Breaking Cook Strait ferry contracts to cost Govt $300m
Tuesday, 4 March 2025
The Government will pay an expected $300 million to break the Cook Strait ferry contracts that Finance Minister Nicola Willis cancelled in December 2023.
A Cabinet paper behind the December decision, published Tuesday, showed the cost to exit the iReX ferry contracts was expected to be $300 million, but it was expected the overall cost of the new project would compare “favourably” to the project’s blow out to $3 billion.
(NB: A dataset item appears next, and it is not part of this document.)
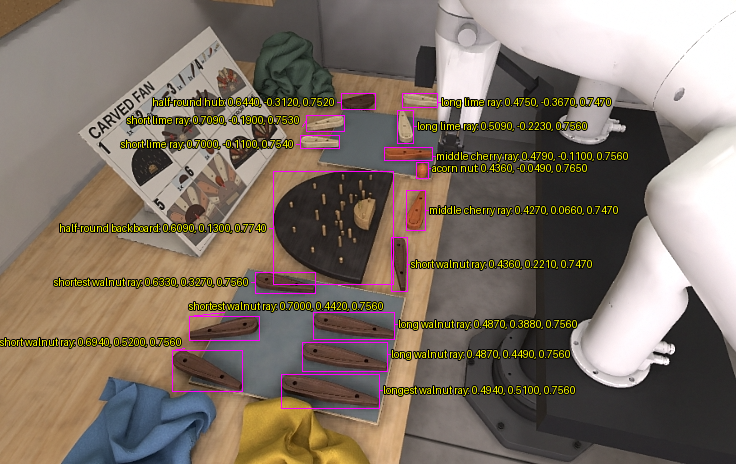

The two new rail enabled ferries were to cost $550m.
The $300m was to resolve all ship and infrastructure exit costs, including exiting infrastructure contracts, completing some near-finished items like the mechanical depot in Picton, and the yet-to-be finalised ship contract with Hyundai.
The paper also showed the Government ruled out acquiring second-hand ferries after a year analysing the second-hand market, and contacting 21 ferry owners who all declined to sell their ferries.
The Government has for the past year declined to say how much it expected to pay for cancelling the order for two new Cook Strait ferries from Korean shipbuilder Hyundai Mipo, as KiwiRail continues to negotiate an exit of the contract.
However, a Cabinet paper published by Treasury on Tuesday shows the Government has put aside $300m to pay for breaking contracts associated with iReX.
The new detail comes after Rail Minister Winston Peters returns to New Zealand from a visit to South Korea, where he met with Hyundai Mipo to discuss its involvement in a new replacement ferry project.
Peters on Tuesday said he had a “charming” meeting with the shipbuilder which proved they were “seriously interested” in a new ferry building contract.
Willis said that breaking the contract and acquiring new ferries -- including possibly from Hyundai Mipo -- was a good use of money.
“We will be saving the billions of dollars that would have been wasted under the iReX project due to the blow-outs of the last Government,” she said.
She said she had approached Hyundai Mipo herself about changing the previous Hyundai Mipo ferry order, but had been advised it was not an option. When she pursued it further “the option that came back was very expensive”.
She was now “delighted that Winston Peters has followed that up with face-to-face engagement”.
Willis cancelled the prior iRex project to replace the ageing InterIslander ferries with two large “rail-enabled” ferries in December 2023 due to the escalating cost of port-side infrastructure, bringing the total project cost to $3b. Such ferries allow for rail freight to roll on-and-off the vessel.
The finance minister in 2024 put together a funding “envelope” for two 200 metre “rail-compatible” ferries, meaning rail freight would be trucked off the rail-line and onto the ferry for the crossing, and then trucked back onto rail.
But, due to Cabinet disagreement over the decision, Peters was appointed Rail Minister and given until the end of March to produce an alternate plan. In February, a tender process was opened and the Government hired BRS Shipbrokers to seek out shipyards that might be interested in the project.
Renegotiating the former iRex contracts to reduce port-side costs for different ferries was also considered, but deemed not possible.
However the Cabinet paper also indicated rail-enabled ferries, which Peters has previously said he favoured, could be more costly.
“We have been advised that the need for rail-enablement in Project iReX drove landside cost increase through the need for customised linkspans and berths with low-tolerance for movement when loading and unloading,” the paper read.
“KiwiRail has advised that, with appropriate investment in equipment, the Auckland to Christchurch rail freight service would be resilient and reliable with non-rail-enabled ferries.”
Though, port-side infrastructure could not be costed “with confidence” until more detailed design work was done.
The Cabinet paper also made the case for why the Government needed to intervene and acquire new ferries: allowing the existing InterIslander ferries to cease operation without replacements “could conceivably lead to a gap in the market”.
This would lead to a “very high likelihood of untenable extended disruption to businesses and households”.
There had been “multiple informal approaches from third parties” suggesting the involvement of private capital in the running of the ferries -- however none of these third parties could provide the actual ferries.